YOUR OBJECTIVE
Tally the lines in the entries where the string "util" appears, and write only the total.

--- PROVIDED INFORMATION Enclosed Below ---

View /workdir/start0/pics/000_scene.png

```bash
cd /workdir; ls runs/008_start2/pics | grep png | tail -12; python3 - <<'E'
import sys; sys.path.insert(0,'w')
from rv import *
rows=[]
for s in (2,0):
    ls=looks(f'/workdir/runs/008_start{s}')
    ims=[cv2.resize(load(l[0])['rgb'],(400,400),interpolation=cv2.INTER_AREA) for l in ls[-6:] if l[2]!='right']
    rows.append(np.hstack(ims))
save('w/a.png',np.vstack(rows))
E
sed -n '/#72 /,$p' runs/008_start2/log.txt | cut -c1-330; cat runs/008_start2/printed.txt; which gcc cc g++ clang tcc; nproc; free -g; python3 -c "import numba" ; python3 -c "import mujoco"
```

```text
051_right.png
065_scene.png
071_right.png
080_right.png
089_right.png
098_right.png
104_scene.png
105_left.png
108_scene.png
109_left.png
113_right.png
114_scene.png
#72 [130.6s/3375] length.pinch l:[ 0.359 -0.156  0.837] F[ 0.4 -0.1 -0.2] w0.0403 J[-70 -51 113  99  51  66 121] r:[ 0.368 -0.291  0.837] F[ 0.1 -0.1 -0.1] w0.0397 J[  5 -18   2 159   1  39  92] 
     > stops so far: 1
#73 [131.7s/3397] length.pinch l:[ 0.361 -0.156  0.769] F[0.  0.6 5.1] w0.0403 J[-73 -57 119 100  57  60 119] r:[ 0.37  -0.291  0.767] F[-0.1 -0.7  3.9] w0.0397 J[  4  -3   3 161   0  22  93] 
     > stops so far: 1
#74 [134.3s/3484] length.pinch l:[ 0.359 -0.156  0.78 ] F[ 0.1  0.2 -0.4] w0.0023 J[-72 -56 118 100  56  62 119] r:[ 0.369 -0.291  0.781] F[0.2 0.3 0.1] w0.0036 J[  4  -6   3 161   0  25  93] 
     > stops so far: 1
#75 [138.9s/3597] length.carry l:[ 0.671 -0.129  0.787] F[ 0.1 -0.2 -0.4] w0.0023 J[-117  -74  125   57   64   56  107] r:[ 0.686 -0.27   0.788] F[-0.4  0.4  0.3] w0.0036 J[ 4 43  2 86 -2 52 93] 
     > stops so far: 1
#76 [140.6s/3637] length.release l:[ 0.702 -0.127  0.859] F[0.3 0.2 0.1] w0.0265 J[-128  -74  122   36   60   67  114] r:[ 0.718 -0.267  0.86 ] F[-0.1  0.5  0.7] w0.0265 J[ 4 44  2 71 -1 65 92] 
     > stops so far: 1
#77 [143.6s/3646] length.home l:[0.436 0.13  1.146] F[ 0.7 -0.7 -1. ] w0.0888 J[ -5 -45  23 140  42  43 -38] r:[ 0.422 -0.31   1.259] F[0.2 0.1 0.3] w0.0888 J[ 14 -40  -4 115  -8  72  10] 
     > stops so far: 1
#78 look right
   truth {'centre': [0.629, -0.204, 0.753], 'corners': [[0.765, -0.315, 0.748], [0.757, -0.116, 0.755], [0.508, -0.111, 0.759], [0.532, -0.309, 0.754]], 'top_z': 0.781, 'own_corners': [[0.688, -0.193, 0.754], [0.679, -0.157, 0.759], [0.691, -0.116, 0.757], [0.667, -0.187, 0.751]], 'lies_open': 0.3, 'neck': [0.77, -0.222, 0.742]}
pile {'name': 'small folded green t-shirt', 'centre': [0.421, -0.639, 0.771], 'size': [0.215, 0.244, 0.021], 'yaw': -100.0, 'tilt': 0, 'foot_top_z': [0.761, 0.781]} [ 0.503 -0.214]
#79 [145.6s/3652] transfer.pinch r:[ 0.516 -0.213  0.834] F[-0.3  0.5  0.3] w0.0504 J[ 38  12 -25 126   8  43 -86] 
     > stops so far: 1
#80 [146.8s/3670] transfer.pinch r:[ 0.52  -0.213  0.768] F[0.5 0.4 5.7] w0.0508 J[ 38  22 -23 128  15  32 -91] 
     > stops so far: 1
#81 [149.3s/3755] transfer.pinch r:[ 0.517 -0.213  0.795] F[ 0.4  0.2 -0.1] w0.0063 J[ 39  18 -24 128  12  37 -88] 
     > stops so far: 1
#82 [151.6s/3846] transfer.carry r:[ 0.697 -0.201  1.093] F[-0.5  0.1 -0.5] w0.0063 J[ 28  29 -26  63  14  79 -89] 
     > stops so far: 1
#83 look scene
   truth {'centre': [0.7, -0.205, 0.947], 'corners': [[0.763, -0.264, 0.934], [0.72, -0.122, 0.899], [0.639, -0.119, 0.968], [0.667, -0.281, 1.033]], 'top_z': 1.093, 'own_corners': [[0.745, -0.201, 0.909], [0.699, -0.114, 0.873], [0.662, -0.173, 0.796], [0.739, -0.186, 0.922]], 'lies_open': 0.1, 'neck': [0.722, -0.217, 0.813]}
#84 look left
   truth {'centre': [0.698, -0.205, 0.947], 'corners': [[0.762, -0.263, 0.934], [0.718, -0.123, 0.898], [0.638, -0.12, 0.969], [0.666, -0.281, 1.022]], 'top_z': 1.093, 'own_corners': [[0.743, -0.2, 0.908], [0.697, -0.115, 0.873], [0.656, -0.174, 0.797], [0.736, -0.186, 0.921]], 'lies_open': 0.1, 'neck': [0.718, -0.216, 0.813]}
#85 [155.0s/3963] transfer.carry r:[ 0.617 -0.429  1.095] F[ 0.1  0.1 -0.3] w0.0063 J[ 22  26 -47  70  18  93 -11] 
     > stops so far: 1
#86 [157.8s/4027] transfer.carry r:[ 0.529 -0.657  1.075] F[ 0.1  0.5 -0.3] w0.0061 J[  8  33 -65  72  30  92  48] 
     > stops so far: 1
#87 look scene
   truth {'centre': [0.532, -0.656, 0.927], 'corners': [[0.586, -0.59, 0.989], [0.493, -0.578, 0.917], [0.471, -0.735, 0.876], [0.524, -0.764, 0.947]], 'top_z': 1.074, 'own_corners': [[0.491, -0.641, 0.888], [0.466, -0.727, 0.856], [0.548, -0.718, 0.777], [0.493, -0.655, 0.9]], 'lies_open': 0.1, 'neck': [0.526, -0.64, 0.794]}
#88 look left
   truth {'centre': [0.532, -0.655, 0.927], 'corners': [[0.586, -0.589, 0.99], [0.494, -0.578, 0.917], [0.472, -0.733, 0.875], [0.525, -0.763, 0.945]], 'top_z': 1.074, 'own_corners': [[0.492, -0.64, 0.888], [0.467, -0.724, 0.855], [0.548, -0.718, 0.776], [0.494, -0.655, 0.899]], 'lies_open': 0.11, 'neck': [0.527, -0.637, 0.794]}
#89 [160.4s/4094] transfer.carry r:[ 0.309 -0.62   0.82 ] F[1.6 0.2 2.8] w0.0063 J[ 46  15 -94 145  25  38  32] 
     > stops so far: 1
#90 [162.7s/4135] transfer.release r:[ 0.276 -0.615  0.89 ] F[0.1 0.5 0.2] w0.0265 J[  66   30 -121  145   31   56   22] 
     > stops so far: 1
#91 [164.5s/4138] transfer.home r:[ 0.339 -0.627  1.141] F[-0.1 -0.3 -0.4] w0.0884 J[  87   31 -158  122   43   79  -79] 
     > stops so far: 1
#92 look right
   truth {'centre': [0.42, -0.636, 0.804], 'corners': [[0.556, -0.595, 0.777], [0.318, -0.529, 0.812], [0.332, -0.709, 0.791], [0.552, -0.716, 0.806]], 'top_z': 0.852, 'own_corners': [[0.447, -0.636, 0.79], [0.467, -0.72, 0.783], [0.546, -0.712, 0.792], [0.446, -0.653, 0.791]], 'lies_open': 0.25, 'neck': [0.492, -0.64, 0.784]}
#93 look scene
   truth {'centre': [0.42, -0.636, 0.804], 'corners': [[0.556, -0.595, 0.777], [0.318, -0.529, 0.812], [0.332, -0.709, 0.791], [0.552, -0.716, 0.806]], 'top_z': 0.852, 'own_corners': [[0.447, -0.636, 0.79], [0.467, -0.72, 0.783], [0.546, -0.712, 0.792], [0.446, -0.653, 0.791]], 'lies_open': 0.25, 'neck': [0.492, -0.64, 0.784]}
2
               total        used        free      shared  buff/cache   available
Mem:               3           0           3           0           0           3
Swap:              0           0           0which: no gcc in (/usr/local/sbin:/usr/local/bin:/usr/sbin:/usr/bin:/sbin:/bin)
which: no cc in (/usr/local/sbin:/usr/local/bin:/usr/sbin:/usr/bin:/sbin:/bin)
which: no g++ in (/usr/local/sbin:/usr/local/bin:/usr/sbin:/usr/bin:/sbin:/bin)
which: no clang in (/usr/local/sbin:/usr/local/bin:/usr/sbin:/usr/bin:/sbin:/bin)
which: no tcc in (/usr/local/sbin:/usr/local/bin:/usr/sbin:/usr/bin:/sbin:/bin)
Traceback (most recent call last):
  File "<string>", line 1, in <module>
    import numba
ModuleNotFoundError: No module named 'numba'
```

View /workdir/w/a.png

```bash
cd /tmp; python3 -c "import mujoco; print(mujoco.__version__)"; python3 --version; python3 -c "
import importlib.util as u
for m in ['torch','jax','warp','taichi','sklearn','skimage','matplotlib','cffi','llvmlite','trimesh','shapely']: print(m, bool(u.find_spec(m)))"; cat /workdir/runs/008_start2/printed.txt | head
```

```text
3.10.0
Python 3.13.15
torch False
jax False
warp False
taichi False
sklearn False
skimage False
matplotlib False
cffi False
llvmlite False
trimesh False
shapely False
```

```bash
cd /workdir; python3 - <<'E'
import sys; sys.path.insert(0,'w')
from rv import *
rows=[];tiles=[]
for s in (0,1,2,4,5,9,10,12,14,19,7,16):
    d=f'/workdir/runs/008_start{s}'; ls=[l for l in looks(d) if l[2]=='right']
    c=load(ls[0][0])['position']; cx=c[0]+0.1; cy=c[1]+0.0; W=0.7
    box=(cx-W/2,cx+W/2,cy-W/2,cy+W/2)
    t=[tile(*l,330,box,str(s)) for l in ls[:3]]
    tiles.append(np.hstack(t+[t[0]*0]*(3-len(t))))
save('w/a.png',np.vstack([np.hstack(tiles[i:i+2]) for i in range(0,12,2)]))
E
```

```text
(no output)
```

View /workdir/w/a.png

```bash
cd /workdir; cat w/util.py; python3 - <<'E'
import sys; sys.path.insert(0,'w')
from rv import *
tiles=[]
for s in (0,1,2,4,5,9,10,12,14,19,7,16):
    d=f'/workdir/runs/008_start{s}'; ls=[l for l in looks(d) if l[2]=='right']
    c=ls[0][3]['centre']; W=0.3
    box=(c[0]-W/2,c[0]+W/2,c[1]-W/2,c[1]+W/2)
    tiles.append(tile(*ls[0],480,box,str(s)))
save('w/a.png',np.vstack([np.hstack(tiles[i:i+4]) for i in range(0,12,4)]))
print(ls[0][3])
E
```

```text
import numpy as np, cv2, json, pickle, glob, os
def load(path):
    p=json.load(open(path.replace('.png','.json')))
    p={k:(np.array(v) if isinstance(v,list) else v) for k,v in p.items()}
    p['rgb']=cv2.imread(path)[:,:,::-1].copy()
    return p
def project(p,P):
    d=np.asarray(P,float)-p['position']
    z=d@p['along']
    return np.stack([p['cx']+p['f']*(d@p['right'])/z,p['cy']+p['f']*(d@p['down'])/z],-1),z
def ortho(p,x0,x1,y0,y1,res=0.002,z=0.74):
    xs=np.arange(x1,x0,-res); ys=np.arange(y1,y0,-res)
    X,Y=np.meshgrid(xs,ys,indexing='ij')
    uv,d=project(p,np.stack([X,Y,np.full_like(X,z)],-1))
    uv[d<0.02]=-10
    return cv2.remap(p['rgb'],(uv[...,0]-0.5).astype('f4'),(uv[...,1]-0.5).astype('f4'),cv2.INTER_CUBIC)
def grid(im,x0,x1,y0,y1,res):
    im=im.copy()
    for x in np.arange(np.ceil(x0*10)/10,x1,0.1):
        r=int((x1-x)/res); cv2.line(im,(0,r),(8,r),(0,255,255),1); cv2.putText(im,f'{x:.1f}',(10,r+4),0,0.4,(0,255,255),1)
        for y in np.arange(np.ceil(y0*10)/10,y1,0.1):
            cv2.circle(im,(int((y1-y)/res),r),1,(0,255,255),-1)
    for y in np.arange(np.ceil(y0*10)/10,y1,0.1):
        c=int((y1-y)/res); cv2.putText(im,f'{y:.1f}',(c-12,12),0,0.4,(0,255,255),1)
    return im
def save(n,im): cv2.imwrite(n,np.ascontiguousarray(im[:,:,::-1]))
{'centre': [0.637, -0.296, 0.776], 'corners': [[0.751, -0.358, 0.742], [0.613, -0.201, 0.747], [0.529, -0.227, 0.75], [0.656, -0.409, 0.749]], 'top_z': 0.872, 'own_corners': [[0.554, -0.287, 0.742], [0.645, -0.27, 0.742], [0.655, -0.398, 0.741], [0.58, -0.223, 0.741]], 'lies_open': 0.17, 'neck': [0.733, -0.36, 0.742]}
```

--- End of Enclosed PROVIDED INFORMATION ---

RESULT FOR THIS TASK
2